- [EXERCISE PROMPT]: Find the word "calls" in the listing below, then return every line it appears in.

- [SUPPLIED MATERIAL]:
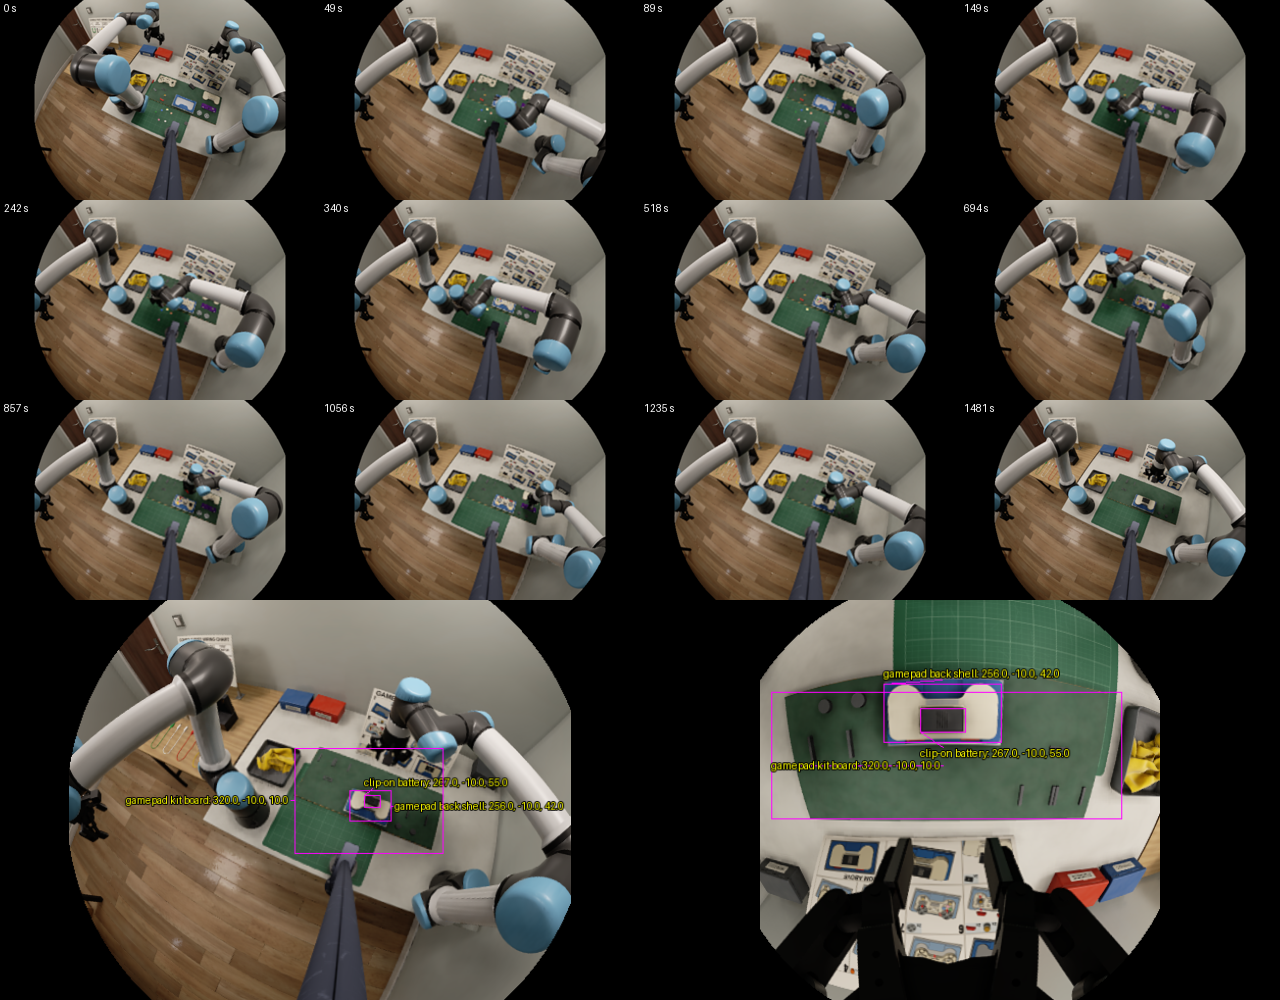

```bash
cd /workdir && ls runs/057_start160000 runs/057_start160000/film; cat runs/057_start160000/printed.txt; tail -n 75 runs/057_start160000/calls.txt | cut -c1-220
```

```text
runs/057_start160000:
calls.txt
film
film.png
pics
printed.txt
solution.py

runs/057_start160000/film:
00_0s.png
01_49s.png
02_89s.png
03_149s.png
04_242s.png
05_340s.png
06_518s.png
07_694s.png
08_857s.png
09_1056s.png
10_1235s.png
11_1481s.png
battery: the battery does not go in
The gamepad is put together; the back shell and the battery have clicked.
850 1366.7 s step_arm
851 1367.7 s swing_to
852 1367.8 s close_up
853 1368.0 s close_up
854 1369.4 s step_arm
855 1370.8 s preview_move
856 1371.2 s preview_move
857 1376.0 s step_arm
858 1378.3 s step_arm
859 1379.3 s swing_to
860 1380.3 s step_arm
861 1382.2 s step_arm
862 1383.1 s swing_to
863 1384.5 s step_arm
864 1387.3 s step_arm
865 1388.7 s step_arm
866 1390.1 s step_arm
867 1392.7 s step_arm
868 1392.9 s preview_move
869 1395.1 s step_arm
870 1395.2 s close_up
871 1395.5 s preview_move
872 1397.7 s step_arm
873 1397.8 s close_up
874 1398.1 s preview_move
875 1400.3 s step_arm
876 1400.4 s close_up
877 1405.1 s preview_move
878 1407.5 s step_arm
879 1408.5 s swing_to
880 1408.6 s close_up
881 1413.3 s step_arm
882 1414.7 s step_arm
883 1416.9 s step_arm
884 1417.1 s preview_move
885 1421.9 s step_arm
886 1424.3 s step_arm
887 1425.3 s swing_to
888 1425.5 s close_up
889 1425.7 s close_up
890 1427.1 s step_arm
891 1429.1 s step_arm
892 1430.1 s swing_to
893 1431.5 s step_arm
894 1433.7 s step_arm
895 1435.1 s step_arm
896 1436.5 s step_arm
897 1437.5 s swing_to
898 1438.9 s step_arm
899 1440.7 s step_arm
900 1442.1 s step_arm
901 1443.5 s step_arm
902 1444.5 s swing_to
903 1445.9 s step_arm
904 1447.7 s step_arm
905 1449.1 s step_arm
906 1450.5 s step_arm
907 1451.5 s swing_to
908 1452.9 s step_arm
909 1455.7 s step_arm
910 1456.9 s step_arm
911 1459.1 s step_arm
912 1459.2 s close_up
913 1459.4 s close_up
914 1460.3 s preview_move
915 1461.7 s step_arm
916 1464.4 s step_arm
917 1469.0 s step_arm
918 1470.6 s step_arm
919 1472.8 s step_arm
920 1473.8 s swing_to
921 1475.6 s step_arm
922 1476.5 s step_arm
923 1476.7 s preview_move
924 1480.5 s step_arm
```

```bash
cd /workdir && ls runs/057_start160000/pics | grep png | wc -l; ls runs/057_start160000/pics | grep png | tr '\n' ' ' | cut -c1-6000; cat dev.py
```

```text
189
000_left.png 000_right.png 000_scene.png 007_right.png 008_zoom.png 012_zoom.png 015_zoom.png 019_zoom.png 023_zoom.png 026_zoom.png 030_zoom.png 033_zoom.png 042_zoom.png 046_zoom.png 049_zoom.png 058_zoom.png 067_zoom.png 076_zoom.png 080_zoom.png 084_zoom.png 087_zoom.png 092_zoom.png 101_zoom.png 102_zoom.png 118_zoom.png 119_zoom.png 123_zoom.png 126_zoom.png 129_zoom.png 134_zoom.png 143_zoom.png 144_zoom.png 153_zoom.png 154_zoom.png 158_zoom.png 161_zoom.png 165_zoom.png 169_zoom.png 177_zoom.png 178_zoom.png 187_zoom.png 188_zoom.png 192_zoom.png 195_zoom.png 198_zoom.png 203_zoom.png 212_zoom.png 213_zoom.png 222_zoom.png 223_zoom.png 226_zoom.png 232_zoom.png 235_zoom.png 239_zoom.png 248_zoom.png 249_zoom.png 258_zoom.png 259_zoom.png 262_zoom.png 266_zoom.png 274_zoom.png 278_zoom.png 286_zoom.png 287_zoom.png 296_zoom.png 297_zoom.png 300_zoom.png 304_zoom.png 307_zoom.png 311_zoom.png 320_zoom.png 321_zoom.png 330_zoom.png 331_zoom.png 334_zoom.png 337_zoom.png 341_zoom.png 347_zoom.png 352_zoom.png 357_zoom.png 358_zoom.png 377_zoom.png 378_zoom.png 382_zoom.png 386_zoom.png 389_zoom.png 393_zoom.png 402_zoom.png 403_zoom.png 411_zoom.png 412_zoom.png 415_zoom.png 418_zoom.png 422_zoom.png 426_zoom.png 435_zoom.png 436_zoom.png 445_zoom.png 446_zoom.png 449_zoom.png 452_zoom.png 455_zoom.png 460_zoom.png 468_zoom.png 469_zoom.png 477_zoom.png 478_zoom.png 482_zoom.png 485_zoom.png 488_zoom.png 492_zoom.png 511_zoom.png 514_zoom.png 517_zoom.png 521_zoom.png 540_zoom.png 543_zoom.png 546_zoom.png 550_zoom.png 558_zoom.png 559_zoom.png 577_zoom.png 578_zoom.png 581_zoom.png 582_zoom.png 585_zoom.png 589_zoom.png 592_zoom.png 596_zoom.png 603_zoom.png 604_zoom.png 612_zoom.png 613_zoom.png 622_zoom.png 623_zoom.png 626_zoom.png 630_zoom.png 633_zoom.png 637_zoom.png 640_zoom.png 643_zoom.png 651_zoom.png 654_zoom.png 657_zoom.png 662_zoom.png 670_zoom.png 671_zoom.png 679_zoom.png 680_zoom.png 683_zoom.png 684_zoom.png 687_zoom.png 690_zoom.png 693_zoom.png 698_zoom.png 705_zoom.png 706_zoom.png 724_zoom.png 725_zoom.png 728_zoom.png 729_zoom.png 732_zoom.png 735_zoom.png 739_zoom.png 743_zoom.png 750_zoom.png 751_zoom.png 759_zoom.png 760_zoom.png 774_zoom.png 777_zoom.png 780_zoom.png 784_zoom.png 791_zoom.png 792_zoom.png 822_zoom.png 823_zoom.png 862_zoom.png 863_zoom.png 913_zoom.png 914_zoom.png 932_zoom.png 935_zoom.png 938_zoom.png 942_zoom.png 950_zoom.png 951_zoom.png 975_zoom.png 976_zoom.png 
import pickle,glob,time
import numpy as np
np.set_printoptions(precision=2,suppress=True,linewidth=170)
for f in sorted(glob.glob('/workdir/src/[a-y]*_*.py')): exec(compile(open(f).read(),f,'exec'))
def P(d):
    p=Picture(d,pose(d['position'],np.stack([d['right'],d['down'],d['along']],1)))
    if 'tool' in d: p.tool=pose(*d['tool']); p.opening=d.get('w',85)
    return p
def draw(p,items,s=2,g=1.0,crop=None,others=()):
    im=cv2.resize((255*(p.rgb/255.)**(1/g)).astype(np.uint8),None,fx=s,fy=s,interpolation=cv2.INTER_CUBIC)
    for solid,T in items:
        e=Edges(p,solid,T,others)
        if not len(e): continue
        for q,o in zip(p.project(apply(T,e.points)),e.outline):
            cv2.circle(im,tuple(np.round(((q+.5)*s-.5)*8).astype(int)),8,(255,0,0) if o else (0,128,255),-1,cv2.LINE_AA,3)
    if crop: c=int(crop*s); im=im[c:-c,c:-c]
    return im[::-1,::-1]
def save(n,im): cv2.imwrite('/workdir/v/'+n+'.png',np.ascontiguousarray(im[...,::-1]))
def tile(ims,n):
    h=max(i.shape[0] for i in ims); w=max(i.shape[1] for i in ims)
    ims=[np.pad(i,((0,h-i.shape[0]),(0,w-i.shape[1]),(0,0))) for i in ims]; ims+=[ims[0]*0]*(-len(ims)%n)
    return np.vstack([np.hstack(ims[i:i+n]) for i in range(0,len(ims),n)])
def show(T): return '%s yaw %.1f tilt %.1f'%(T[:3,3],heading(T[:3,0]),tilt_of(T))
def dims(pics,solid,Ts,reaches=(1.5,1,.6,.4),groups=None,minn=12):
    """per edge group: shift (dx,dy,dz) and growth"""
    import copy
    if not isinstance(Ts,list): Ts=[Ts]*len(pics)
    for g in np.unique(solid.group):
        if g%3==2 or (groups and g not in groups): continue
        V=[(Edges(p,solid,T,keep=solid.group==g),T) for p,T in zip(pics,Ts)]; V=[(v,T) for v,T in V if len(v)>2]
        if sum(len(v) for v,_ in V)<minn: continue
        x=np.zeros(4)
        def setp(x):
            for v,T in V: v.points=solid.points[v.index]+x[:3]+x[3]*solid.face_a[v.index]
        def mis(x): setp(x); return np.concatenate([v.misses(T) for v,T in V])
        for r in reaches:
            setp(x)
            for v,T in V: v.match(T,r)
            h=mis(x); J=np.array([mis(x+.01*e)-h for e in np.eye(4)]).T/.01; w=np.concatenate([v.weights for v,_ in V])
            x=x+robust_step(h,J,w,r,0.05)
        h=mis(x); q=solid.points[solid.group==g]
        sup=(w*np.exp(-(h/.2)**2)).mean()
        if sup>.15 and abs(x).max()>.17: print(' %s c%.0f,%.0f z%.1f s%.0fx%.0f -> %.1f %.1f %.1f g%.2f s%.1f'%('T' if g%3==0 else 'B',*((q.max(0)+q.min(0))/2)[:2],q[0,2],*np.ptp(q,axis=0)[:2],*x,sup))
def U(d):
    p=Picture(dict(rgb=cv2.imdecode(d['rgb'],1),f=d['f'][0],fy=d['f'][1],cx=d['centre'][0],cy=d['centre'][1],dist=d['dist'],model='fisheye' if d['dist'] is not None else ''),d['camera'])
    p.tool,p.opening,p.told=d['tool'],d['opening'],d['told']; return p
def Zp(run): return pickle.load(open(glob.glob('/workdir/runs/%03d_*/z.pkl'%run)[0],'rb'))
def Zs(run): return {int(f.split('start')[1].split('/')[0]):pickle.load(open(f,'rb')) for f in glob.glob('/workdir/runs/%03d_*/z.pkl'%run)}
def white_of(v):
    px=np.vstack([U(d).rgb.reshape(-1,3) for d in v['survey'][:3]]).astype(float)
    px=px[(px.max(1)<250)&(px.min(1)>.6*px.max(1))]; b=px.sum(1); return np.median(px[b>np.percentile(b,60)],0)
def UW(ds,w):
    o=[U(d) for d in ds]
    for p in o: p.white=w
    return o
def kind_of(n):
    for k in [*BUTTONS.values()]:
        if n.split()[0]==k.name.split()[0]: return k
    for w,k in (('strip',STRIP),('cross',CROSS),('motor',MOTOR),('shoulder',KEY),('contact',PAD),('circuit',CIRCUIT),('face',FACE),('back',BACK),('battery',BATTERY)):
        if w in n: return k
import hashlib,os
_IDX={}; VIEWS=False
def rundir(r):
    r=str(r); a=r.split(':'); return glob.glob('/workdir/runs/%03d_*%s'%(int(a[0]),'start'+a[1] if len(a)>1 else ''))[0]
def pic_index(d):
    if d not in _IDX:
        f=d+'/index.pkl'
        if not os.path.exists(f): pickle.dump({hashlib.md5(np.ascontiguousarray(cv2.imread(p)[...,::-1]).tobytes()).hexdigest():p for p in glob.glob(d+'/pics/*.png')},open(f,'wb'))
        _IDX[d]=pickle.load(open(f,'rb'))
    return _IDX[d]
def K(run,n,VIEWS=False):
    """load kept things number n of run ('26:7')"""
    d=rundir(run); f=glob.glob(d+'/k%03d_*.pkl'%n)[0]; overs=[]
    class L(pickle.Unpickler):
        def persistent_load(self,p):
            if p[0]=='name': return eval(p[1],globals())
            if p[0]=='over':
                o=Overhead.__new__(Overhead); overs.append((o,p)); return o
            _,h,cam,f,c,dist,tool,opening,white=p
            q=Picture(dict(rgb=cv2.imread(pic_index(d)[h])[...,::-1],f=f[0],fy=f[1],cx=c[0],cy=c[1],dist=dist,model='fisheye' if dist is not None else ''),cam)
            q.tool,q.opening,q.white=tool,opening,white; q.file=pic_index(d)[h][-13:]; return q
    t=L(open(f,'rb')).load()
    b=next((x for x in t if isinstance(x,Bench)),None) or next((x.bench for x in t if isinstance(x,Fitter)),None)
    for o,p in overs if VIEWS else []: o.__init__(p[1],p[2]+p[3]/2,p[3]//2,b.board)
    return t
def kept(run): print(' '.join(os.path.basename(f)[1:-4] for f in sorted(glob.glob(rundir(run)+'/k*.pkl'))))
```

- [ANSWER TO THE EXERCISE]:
cd /workdir && ls runs/057_start160000 runs/057_start160000/film; cat runs/057_start160000/printed.txt; tail -n 75 runs/057_start160000/calls.txt | cut -c1-220
calls.txt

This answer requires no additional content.